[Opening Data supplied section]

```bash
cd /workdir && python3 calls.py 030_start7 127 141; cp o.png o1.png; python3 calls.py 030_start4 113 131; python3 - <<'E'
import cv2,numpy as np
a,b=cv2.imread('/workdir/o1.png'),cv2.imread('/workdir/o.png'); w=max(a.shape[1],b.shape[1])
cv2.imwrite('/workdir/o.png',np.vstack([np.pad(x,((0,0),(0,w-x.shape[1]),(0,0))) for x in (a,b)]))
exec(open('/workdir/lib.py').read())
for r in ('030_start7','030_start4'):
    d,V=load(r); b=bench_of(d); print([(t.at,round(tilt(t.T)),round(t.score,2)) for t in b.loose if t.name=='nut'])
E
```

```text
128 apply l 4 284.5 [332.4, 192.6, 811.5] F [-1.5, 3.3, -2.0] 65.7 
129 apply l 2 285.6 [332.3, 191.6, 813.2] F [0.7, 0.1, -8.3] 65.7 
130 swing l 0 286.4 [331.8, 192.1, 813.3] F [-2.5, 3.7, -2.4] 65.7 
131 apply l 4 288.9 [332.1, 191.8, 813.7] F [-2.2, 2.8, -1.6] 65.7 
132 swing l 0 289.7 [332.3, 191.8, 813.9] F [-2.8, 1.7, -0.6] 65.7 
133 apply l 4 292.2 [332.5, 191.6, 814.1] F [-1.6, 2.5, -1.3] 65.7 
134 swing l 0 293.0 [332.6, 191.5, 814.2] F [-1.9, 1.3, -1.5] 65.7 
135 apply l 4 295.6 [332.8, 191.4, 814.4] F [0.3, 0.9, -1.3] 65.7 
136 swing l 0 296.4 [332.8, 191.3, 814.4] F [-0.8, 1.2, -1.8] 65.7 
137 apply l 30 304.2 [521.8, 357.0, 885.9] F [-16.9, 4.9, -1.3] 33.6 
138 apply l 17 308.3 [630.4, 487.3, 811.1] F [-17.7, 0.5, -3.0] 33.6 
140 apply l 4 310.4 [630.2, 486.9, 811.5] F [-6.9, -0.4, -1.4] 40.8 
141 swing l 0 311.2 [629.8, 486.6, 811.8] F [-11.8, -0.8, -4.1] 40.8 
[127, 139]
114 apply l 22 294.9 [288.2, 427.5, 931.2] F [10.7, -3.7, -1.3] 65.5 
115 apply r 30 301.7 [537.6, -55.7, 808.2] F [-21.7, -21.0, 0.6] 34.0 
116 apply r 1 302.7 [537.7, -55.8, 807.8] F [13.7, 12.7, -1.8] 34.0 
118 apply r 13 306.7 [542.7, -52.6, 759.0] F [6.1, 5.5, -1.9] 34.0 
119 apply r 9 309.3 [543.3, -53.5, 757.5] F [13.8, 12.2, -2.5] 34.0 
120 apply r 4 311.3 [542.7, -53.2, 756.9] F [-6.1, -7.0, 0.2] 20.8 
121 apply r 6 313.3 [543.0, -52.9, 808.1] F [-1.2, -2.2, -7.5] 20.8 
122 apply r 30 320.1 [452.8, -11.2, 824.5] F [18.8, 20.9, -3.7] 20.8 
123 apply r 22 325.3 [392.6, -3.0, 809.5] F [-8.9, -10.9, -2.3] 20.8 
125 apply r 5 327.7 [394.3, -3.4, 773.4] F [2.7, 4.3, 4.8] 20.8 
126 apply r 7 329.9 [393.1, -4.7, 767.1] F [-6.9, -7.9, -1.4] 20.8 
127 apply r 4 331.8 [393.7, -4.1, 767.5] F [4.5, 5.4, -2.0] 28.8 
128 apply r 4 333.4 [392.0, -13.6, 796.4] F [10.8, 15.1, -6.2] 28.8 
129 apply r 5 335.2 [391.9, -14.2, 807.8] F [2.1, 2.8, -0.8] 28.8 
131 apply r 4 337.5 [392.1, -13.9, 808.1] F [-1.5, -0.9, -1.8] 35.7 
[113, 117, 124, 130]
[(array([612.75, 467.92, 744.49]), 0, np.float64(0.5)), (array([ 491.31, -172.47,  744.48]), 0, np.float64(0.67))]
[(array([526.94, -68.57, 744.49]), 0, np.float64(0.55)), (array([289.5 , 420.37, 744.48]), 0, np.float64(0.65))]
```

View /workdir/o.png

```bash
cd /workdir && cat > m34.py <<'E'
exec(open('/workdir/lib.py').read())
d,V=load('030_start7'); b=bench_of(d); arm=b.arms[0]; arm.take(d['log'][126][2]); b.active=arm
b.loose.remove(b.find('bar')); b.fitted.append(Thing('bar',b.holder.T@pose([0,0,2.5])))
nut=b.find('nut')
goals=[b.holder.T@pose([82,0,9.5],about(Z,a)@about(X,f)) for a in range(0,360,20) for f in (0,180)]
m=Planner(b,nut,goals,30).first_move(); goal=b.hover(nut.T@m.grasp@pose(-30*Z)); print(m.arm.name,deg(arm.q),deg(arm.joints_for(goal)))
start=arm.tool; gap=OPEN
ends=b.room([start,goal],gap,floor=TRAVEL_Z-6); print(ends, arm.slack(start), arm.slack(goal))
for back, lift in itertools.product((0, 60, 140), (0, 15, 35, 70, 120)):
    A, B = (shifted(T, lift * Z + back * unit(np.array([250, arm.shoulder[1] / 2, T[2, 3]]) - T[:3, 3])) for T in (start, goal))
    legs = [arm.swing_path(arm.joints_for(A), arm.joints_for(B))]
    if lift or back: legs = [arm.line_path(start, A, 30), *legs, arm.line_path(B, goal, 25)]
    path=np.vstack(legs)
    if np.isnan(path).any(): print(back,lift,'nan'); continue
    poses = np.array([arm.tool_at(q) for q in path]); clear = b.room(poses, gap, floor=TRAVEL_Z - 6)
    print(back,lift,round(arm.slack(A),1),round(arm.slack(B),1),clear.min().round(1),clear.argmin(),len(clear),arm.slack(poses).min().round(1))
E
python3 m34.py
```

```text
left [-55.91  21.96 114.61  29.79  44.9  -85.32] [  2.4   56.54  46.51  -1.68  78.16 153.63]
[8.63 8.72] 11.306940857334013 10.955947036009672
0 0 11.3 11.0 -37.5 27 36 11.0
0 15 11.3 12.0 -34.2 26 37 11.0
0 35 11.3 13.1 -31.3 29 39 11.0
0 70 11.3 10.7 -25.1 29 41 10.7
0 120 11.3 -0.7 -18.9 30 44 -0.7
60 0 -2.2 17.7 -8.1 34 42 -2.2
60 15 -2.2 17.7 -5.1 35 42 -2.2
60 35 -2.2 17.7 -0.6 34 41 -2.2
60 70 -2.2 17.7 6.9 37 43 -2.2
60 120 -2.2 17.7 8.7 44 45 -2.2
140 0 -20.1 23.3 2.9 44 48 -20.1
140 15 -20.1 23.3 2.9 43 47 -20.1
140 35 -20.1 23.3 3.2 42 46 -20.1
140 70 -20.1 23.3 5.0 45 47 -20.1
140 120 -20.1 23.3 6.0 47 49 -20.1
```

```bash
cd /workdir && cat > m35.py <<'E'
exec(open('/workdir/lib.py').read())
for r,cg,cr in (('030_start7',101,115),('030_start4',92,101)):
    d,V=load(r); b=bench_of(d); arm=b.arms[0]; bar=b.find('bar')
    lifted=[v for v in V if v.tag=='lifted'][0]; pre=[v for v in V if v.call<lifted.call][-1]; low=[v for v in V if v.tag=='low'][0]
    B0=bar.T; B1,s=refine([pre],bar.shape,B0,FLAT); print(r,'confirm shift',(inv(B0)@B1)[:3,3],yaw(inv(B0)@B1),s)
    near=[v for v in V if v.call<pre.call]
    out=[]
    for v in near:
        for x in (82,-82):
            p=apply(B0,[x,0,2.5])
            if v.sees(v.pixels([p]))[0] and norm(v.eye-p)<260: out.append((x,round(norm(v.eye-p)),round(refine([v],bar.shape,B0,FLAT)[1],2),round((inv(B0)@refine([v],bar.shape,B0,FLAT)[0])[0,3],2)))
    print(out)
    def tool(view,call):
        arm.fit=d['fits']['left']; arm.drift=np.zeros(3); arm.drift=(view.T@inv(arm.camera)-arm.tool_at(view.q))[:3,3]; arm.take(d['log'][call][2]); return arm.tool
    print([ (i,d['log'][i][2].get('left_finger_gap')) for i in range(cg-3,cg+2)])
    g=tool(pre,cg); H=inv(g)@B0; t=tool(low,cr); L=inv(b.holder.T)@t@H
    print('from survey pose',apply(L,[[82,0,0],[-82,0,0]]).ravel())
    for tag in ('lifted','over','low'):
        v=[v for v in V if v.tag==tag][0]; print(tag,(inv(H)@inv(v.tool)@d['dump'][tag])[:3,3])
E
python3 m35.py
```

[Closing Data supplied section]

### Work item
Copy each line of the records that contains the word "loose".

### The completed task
    d,V=load(r); b=bench_of(d); print([(t.at,round(tilt(t.T)),round(t.score,2)) for t in b.loose if t.name=='nut'])
b.loose.remove(b.find('bar')); b.fitted.append(Thing('bar',b.holder.T@pose([0,0,2.5])))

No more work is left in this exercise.